Speaking of "Black Jesus" - Barack Obama offically became the first African-Amercian candidate for the office of President of the United States. Possibly in a way to cater to disenfranchised women who thought Hillary Clinton deserved the Democrat nomination, Republican presidental hopeful John McCain picked Alaska govenor Sarah Palin as his vice-president/running mate/jerk-off material for neocons everywhere. I could go on about her lack of experience, giving birth to a downs child, and the fact her "abstinence only" method of sex ed led to her 17 year old daughter getting knocked up, but there is one thing I am scared of and that's a woman who knows how to operate powerful firearms:
"This is my rifle, these are my guns/This one's for fighting, these two are for fun..."

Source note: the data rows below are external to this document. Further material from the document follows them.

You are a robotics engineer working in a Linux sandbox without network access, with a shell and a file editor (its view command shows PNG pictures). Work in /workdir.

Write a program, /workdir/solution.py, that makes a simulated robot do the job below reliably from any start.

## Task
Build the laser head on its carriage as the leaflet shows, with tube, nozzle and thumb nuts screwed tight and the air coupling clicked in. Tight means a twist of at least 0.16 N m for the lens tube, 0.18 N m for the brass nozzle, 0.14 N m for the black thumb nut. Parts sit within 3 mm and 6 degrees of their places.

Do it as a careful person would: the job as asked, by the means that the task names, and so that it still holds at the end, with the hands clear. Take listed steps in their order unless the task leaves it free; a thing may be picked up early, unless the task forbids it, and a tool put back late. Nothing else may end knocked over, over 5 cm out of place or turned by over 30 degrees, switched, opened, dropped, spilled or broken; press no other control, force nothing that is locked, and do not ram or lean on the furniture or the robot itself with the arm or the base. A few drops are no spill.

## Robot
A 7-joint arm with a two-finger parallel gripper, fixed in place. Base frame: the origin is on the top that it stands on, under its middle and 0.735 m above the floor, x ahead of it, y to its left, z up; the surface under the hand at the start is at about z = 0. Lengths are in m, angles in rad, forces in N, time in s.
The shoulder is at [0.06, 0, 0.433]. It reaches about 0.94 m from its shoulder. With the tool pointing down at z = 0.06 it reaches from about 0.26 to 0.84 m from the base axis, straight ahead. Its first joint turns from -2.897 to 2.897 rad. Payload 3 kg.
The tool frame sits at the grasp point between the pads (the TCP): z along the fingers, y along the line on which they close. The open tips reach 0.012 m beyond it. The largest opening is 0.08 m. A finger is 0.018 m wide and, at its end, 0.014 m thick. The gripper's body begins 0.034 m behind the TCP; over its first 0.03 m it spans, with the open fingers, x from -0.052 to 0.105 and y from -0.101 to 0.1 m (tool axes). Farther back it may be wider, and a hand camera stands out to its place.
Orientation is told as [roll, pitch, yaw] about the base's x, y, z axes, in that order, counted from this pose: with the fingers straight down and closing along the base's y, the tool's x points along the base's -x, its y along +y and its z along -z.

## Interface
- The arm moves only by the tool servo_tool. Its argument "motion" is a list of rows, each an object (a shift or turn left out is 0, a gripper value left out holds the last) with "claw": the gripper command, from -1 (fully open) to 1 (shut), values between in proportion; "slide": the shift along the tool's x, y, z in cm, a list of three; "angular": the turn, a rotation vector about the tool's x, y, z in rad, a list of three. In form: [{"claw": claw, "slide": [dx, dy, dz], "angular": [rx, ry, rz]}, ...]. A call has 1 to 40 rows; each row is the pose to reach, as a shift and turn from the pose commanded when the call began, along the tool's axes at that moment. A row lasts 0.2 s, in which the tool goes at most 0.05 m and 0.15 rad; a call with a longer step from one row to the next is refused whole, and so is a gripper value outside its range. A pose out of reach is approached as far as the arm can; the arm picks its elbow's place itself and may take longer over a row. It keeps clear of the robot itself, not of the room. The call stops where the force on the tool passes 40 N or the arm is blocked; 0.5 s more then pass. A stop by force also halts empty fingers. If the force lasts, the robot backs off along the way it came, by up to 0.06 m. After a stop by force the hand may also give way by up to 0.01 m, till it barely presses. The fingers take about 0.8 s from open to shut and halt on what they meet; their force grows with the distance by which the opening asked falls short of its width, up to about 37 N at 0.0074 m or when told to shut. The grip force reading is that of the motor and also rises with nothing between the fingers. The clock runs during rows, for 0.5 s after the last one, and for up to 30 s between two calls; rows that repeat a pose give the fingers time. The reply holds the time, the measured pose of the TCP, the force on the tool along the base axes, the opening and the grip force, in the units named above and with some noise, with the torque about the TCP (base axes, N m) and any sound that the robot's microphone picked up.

But at least American politics are interesting... - Because all signs in Canada point to a federal election happening in mid-October. And unlike our American neighbors, we lack any kind of monumental change in our political leaders (Which is ironic when you consider Canada is like totally open-minded and not full of racists and all that jazz.). The only thing that could make it interesting is the Green Party fighting for a spot in any televised leaders debate, despite the fact their leader doesn't have a seat in Parliament and their only M.P. was a former Liberal who was bribed into the party with the promise of delicious cake. And by "cake" I mean "lots and lots of pot!".

On second thought, I wish Putin was our leader - Russian president/dictator for life Vladimir Putin apparently saved a journalist from a fierce Siberian tiger by wrestling it. Putin is also apparently a real-life judoka (Practitioner of judo.) and I guess fighting tigers is how he passes time in between pWning breakaway former Soviet republics and calling out the U.S. and A.

And some parting words/questions - Amy Winehouse: please just OD already... Miley Cyrus, I don't get you at all or why you are popular... Madonna apparently invoked Godwin's Law on her new tour, probably just to try to remain relevant... And what's a "Kim Kardashian" anyways?